Some of Proust's eccentricities were amusing. Here’s a quotation from the biography (p. 712), from around 1920, when Proust was awarded the Prix Goncourt. It made me laugh out loud:

"Jean Binet-Valmer, a conservative critic and militarist, praised elements of Proust’s work but thought it was “prewar”. He would have favored giving the Prix Goncourt to Swann’s Way in 1913 but blamed the Académie Goncourt for passing over Dorgelés’ patriotic novel for one whose morality appeared suspect. Proust wrote Binet-Valmer that he was eager to read Dorgelés’ novel once his sight improved: “Since I have not been well enough to go see an optometrist, I’m going to buy all kinds of glasses, and if I succeed in finding the right lenses, I will read ... Les Croix de Bois.”

He had indeed refused to get out of bed to see an eye doctor and directed his house-keeper to buy a lot of glasses from which he would try to find one that would provide the correction he needed. His response to Binet-Valmer also contains, between the lines, a jab at and dismissal of both the criticism and the other novel. For all his weird ways, Proust was strong: not the servant of himself (or others) but always and only of his great novel.

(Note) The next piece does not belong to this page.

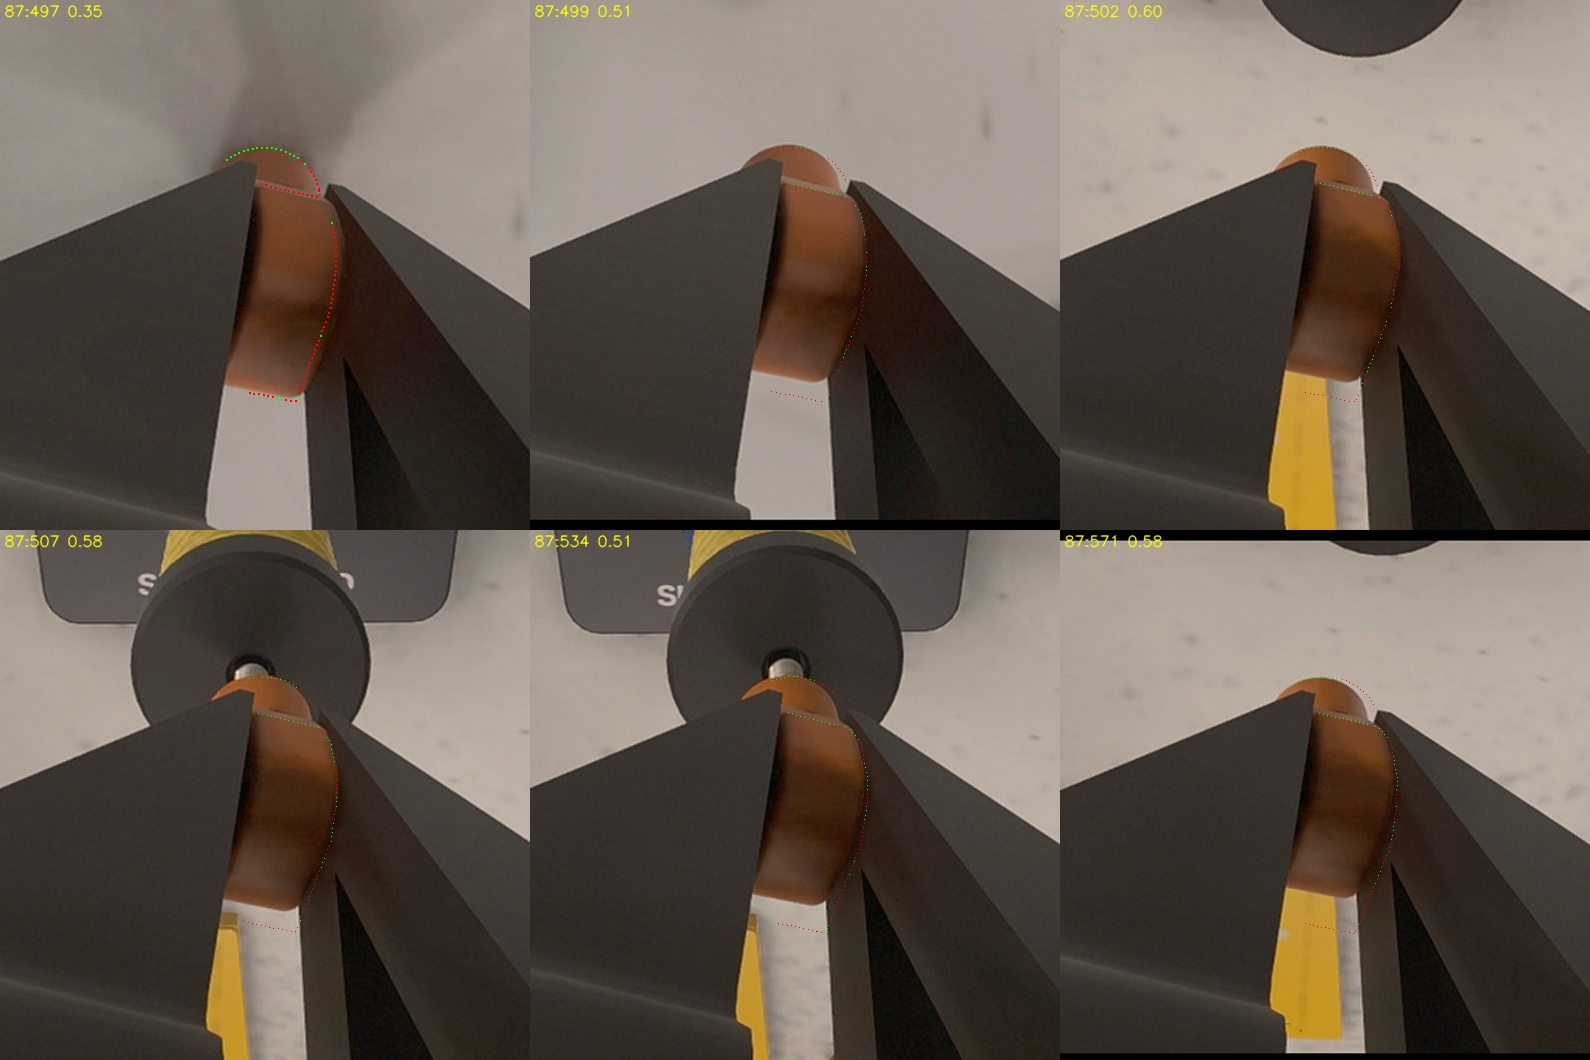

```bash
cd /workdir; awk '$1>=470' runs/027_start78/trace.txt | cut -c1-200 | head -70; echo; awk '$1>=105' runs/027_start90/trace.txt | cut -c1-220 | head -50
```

Carter has written a great, exhaustive (but not exhausting!) biography. He brought me around to find more sympathy for Proust. Proust's behavior was often exasperating and infuriating to those around him. And yet he was loved. It's harder to see that side of him. What was it? His courtesy, his brilliance, his kindness, eventually his manifest genius as his novel was published in stages? I don't know what it was, but the evidence is clear from the letters, the attention, and the behavior of his friends, family, and retainers. And so, the story of his death was achingly sweet and painful. Man Ray took a photo of him on his death bed and James Joyce apparently showed up at his funeral. And A La Recherche du Temps Perdu has made him immortal.